Seeding plants for long-term multiple ecosystem service goals

The historical management of agroecological systems, such as California's rangelands, have received criticism for a singular focus on agricultural production goals, while society has shifting expectations to the supply of multiple ecosystem services from these working landscapes. The sustainability and the multiple benefits derived from these complex social-ecological systems is increasingly threatened by weed invasion, extreme disturbance, urban development, and the impacts of a rapidly changing and increasingly variable climate. California's grasslands, oak savannas, and oak woodlands are among the most invaded ecosystems in the world. Weed eradication efforts are rarely combined with seeding on these landscapes despite support for the inclusion of the practice in a weed management program.
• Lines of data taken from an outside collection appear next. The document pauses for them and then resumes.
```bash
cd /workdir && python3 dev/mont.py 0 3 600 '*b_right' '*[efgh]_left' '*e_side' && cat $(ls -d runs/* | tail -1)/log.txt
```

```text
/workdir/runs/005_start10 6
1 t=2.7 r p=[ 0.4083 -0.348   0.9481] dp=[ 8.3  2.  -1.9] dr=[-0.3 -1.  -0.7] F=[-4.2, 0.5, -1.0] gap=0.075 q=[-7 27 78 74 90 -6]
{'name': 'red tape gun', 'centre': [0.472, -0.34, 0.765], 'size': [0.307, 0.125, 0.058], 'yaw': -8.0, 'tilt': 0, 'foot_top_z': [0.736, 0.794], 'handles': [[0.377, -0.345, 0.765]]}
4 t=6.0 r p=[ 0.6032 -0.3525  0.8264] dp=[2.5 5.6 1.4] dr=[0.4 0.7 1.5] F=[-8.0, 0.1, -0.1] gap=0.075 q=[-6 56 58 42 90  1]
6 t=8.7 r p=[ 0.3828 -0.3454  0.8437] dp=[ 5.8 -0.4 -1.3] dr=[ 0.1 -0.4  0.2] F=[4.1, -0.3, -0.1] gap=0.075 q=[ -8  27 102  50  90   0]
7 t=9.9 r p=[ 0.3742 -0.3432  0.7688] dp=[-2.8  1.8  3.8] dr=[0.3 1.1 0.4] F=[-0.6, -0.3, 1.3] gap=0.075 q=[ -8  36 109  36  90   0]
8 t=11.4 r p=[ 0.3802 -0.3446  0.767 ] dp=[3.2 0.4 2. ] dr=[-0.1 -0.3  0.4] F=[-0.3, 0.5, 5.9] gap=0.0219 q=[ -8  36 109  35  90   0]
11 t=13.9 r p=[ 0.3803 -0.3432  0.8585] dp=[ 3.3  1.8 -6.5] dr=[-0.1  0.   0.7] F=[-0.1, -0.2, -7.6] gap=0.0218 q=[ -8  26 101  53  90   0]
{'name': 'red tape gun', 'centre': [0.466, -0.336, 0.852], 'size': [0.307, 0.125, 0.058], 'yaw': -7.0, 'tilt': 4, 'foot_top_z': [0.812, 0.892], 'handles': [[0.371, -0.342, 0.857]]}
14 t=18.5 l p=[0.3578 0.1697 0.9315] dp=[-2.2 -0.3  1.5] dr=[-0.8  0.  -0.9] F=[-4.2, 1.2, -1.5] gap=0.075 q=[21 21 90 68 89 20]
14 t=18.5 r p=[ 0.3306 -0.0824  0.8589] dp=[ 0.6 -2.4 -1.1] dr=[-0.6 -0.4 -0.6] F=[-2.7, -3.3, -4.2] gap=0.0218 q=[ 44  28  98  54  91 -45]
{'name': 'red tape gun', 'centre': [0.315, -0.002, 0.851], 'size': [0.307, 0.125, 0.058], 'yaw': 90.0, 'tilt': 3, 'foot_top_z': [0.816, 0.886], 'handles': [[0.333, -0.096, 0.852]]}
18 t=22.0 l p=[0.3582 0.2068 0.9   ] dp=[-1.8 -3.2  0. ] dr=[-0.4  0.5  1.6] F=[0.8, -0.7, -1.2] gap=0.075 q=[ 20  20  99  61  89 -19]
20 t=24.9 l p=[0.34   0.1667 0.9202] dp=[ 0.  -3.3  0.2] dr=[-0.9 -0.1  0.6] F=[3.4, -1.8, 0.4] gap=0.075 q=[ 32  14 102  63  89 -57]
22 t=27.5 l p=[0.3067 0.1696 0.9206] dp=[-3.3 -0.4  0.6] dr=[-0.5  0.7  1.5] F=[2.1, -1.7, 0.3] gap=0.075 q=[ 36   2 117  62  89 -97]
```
Depending on seed mix choice, cost and long-term uncertainty, especially for native seed, is an impediment to adoption by land managers. We investigated four seeding mixes (forage annual, native perennial, exotic perennial, and exotic-native perennial) to evaluate how these treatments resist reinvasion and support the delivery of simultaneous multiple ecosystem services (invasion resistance, native richness, nitrogen fixing plants, pollinator food sources, plant community diversity, forage quality, and productivity). We found the increase of exotic and native perennial cover will drive resistance to an invading weedy summer flowering forb Centaurea solstitialis but provides a mixed response to resisting invasive annual grasses. The resistance to invasion is coupled with little tradeoff in forage productivity and quality and gains in plant diversity and native cover.